Using a combination of immune-checkpoint inhibition and plasmonic gold nanostar (GNS)–mediated photothermal therapy, scientists at the Duke University, have now been able to achieve complete eradication of primary treated tumors and distant untreated tumors in some mice implanted with the MB49 bladder cancer cells.
Their study involving SYMPHONY, Synergistic Immuno Photothermal Nanotherapy, injects gold nanoparticles into the bloodstream, these star-shaped nanoparticles (nanostars) then accumulate in tumors after circulating within the blood. Further, the tumor is blasted with a laser, causing the nanoparticles to heat up and burning the tumor.
The team combined the nanostar treatment with an FDA-approved immunotherapy that acts to help the body’s immune system destroy cancer cells. By combining the immunotherapy and the nanostar technique, the team hoped that they could achieve better results than with either approach alone, and also target tumors at distant sites, called metastases.
The new approach relies on a “photothermal immunotherapy” technology developed by an interdisciplinary group of Duke researchers that uses lasers and gold nanostars to heat up and destroy tumors in combination with an immunotherapeutic drug. This photothermal therapy hinges on the widely demonstrated fact that nanoparticles accumulate preferentially within a tumor due to its
leaky vasculature.“The nanostar spikes work like lightning rods, concentrating the electromagnetic energy at their tips,” said Tuan Vo-Dinh, a researcher at Duke University. “We’ve experimented with these gold nanostars to treat tumors before, but we wanted to know if we could also treat tumors we didn’t even know were there, or tumors that have spread throughout the body.”
Cancer is a severe threat to human life and results in more than 7 million deaths each year. Many cancers exploit immune checkpoints to evade the anti-cancer immune response.

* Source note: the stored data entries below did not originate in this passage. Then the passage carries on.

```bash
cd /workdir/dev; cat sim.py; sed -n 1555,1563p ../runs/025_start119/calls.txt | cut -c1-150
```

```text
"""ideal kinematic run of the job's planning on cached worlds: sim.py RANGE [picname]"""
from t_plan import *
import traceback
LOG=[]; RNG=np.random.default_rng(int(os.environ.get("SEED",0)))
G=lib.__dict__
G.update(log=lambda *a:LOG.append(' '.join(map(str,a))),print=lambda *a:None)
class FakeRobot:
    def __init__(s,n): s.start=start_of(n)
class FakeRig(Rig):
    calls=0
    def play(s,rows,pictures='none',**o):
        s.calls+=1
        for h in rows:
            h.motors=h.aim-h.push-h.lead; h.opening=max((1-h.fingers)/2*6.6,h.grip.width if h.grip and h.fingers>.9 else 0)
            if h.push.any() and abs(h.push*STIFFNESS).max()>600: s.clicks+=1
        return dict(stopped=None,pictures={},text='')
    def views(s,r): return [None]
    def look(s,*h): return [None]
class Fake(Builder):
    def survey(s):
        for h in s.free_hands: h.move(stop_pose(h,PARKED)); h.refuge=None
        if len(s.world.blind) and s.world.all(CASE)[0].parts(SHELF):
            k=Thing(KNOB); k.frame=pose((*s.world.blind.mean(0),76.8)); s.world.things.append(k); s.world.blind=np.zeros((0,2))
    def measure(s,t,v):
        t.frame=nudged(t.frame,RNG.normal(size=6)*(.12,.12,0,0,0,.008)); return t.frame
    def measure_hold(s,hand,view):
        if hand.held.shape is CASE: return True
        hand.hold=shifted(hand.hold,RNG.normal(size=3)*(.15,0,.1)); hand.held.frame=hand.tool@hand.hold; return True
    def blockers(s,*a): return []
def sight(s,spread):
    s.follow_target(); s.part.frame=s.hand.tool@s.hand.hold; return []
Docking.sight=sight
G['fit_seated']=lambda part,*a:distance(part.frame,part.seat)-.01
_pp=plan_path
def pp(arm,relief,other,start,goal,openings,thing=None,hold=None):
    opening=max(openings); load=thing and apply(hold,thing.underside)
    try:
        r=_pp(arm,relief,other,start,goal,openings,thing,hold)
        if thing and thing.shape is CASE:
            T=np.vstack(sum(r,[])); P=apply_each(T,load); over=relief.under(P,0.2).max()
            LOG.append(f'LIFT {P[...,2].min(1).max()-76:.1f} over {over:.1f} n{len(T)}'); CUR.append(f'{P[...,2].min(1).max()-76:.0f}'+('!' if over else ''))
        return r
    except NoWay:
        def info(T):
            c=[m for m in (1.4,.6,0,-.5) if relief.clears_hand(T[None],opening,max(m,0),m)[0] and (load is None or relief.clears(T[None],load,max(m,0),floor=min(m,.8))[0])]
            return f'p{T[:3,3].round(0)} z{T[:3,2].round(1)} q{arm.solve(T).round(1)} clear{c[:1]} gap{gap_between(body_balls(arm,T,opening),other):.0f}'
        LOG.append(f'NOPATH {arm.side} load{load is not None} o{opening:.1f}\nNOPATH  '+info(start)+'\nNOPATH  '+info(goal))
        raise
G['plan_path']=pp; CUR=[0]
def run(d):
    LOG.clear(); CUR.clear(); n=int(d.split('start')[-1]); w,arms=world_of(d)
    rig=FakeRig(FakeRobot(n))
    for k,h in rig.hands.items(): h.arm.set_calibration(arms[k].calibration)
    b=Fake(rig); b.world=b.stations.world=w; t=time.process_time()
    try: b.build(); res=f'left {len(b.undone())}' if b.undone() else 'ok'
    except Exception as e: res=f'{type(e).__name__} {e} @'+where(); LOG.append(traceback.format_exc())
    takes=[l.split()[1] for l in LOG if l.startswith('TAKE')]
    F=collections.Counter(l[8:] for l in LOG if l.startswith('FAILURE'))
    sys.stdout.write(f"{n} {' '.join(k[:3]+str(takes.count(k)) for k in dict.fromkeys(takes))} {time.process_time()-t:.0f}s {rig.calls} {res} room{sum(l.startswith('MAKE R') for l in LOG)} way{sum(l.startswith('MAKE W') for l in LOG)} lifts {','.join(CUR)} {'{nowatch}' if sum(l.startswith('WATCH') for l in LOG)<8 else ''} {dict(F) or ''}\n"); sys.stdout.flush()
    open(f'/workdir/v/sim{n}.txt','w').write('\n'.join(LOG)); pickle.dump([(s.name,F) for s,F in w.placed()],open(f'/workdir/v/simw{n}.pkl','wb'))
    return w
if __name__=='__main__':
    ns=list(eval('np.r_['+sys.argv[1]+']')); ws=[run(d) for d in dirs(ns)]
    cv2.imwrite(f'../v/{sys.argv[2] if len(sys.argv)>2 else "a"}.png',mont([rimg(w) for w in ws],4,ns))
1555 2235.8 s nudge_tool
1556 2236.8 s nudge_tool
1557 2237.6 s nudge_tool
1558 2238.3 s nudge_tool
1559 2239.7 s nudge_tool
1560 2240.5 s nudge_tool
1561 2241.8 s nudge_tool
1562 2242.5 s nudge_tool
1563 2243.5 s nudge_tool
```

Immune checkpoint inhibition is a promising immunotherapy that aims to reverse signals from immunosuppressive tumor microenvironments.
Dr. Vo-Dinh explained that the body’s immune system protects against the growth of
cancerous cells. Many tumors, however, overproduce the programmed death-ligand 1 (PD-L1) molecule, which disables T cells so they cannot attack the tumor. A number of drugs are being developed to block the action of PD-L1.
In the study, the Duke team injected bladder cancer cells into both hind legs of a group of mice. After waiting for the tumors to grow, the researchers explored a number of therapies, but only on one of the legs.
Those that received no treatments all quickly succumbed to the cancer, as did those receiving only the gold nanostar phototherapy, because the treatment did nothing to affect the tumor in the untreated leg. While a few mice responded well to the immunotherapy alone, with the drug stalling both tumors, none survived more than 49 days.The group treated with both the anti-PD-L1 immunotherapy and the gold nanostar phototherapy fared much better, with two of the five mice surviving more than 55 days.
“When a tumor dies, it releases particles that trigger the immune system to attack the remnants,” said Dr. Vo-Dinh. “By destroying the primary tumor, we activated the immune system against the remaining cancerous cells, and the immunotherapy prevented them from hiding.”
According to Dr. Vo-Dinh, one mouse is still alive almost a year out with zero recurrence of the cancer. When more cancerous cells were injected, the mouse’s immune system attacked and destroyed them, demonstrating a vaccine effect in the cured mouse.
This was a proof-of-concept study, but the team plans to test the technique on other types of cancer and hopes that it might be useful in humans.